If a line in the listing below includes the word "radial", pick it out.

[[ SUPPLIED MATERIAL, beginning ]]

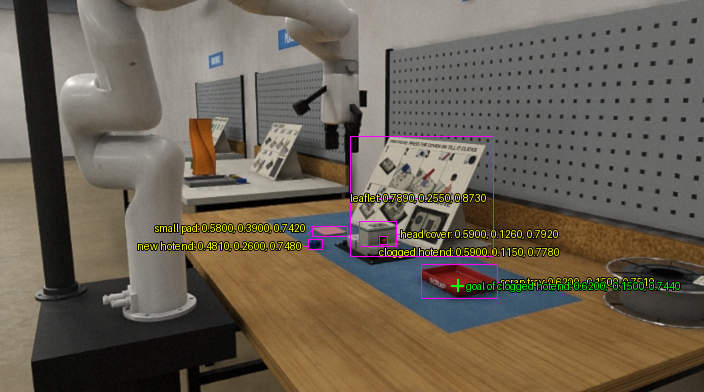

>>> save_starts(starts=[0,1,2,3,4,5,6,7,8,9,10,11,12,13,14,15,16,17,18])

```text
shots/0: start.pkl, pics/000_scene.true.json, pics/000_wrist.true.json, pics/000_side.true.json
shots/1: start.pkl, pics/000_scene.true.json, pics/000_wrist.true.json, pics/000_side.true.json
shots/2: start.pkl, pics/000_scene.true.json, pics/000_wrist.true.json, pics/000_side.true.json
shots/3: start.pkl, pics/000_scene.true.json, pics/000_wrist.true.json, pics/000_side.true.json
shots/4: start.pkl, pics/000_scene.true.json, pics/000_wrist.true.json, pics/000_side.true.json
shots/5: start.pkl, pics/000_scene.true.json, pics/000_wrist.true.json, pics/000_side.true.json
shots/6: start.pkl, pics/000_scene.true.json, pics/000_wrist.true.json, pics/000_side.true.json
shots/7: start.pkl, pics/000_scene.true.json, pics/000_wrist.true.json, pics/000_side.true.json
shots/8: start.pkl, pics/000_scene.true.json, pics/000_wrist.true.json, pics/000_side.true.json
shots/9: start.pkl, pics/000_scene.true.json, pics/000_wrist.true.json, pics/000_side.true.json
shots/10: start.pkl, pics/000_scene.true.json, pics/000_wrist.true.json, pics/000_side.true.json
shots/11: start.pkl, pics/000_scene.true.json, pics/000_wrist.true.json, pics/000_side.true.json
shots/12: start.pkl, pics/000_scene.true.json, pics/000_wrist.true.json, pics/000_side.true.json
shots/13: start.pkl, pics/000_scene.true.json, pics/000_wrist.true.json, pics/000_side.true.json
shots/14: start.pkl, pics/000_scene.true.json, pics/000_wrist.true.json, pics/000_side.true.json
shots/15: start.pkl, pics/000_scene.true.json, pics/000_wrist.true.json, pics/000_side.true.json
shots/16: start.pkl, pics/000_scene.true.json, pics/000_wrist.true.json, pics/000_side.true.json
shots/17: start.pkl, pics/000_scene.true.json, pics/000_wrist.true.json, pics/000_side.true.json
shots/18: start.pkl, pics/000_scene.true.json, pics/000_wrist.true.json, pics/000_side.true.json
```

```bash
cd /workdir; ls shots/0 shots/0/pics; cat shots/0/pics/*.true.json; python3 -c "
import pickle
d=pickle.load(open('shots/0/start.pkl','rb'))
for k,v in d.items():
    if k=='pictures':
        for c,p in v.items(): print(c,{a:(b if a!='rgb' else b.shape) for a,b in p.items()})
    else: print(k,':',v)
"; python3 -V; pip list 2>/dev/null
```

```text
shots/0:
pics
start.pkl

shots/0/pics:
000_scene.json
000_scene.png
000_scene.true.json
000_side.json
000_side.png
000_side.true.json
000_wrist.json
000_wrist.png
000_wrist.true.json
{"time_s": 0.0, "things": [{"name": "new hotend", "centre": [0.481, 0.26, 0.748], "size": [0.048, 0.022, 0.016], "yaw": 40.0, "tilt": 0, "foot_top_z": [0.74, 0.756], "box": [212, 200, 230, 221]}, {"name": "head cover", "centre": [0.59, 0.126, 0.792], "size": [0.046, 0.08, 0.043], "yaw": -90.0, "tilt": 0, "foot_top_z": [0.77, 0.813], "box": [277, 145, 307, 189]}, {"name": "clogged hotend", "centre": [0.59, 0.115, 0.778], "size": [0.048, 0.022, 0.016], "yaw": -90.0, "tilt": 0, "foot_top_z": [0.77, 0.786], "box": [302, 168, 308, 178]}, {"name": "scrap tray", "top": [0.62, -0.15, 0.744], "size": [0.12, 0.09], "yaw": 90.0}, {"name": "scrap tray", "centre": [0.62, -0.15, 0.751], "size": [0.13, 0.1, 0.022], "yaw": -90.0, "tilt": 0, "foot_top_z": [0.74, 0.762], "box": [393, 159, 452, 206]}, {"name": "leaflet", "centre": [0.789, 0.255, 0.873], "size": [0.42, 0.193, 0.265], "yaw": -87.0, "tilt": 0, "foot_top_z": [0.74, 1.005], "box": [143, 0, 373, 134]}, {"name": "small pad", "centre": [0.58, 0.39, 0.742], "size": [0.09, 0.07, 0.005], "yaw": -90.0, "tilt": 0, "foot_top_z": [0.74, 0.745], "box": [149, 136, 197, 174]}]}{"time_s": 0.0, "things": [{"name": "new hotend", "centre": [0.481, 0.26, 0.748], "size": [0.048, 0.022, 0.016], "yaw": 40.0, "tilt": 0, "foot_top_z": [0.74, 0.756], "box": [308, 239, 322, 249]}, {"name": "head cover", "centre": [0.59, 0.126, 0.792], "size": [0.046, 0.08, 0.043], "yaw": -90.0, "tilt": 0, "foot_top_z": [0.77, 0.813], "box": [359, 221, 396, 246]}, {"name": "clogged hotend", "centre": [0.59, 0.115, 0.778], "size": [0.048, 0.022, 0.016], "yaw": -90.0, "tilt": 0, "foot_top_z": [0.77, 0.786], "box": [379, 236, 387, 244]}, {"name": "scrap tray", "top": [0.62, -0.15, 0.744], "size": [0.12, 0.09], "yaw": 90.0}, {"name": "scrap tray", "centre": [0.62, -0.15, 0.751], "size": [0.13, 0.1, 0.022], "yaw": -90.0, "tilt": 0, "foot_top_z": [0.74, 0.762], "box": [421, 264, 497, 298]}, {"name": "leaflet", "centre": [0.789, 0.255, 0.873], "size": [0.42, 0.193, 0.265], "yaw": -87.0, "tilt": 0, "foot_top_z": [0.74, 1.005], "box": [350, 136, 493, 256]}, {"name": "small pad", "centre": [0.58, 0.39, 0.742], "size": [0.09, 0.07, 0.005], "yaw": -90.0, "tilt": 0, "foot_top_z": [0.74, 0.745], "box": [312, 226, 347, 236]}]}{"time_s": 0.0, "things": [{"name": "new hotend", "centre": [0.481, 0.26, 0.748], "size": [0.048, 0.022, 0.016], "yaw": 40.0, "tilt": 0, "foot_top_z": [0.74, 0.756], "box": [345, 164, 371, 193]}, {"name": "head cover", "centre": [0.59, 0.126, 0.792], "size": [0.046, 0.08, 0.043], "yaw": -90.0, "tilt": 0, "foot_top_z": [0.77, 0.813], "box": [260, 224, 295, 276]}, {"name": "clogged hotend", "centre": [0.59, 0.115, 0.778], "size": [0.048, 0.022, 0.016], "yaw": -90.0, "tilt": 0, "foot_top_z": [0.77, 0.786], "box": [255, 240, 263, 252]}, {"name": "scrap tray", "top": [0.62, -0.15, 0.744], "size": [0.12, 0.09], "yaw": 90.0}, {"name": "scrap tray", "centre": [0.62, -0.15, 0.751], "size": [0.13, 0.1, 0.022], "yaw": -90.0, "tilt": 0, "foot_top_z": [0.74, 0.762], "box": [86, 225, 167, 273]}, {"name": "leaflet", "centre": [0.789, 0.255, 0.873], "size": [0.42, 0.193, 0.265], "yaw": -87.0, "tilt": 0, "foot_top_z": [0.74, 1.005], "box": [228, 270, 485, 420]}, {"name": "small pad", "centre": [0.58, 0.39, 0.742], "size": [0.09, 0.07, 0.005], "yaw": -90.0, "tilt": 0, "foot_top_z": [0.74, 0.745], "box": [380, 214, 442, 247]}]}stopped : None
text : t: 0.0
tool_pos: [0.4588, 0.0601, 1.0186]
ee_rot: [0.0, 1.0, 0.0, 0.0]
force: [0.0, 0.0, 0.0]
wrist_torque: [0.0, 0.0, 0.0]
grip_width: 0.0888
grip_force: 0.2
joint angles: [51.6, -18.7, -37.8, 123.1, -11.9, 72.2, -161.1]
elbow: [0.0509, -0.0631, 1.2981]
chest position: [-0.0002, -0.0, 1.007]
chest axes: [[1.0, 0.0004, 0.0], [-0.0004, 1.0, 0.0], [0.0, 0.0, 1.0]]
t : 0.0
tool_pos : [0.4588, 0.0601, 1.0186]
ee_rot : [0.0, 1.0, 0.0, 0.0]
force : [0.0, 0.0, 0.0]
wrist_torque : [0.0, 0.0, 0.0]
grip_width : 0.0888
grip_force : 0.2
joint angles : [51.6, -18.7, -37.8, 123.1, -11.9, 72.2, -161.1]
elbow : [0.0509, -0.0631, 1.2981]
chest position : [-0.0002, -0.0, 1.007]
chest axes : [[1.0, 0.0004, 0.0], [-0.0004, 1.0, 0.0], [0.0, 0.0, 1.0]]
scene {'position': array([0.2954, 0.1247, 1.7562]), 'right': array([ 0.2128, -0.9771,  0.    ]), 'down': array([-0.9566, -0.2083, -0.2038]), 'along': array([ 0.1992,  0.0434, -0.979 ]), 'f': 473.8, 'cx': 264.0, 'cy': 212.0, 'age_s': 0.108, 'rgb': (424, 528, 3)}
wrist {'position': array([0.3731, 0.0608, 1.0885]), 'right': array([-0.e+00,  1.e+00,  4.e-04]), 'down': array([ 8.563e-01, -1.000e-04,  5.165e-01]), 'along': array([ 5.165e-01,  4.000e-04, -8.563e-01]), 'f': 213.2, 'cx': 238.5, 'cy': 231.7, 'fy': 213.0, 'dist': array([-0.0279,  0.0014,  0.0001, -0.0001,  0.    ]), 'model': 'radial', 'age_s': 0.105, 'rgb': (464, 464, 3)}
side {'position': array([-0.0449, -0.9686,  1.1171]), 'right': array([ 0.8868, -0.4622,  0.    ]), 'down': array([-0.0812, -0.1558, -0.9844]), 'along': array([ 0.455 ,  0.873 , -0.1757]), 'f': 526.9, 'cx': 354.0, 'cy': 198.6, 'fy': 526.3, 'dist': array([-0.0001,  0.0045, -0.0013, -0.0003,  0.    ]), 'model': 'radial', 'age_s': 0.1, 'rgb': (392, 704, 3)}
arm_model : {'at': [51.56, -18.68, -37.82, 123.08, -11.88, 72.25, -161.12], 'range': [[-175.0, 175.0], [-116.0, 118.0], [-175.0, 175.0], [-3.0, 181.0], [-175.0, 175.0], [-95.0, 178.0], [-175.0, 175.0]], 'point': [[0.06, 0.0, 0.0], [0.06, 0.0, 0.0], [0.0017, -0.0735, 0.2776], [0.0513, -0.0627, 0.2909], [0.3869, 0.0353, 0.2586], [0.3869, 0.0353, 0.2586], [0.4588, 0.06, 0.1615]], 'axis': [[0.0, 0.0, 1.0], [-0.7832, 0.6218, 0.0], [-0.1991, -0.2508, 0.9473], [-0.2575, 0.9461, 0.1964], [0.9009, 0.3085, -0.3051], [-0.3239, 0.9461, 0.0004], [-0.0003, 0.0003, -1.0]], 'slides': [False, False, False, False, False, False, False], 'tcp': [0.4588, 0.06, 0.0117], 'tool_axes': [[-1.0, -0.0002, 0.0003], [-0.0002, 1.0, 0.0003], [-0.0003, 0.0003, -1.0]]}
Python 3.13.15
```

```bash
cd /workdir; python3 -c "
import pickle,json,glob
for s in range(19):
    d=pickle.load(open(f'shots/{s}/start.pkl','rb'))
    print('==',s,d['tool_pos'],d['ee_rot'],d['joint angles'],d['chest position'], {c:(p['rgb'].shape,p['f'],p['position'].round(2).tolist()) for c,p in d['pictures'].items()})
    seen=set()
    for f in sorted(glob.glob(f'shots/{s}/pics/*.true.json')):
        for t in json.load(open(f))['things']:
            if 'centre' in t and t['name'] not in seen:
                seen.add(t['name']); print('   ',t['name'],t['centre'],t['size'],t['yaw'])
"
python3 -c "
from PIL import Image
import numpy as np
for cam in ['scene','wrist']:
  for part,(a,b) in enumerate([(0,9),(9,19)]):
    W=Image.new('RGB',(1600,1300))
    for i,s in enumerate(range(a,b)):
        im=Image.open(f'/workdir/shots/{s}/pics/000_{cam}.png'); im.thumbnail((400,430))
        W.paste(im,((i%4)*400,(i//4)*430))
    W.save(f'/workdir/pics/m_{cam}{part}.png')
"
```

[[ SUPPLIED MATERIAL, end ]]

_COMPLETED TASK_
wrist {'position': array([0.3731, 0.0608, 1.0885]), 'right': array([-0.e+00,  1.e+00,  4.e-04]), 'down': array([ 8.563e-01, -1.000e-04,  5.165e-01]), 'along': array([ 5.165e-01,  4.000e-04, -8.563e-01]), 'f': 213.2, 'cx': 238.5, 'cy': 231.7, 'fy': 213.0, 'dist': array([-0.0279,  0.0014,  0.0001, -0.0001,  0.    ]), 'model': 'radial', 'age_s': 0.105, 'rgb': (464, 464, 3)}
side {'position': array([-0.0449, -0.9686,  1.1171]), 'right': array([ 0.8868, -0.4622,  0.    ]), 'down': array([-0.0812, -0.1558, -0.9844]), 'along': array([ 0.455 ,  0.873 , -0.1757]), 'f': 526.9, 'cx': 354.0, 'cy': 198.6, 'fy': 526.3, 'dist': array([-0.0001,  0.0045, -0.0013, -0.0003,  0.    ]), 'model': 'radial', 'age_s': 0.1, 'rgb': (392, 704, 3)}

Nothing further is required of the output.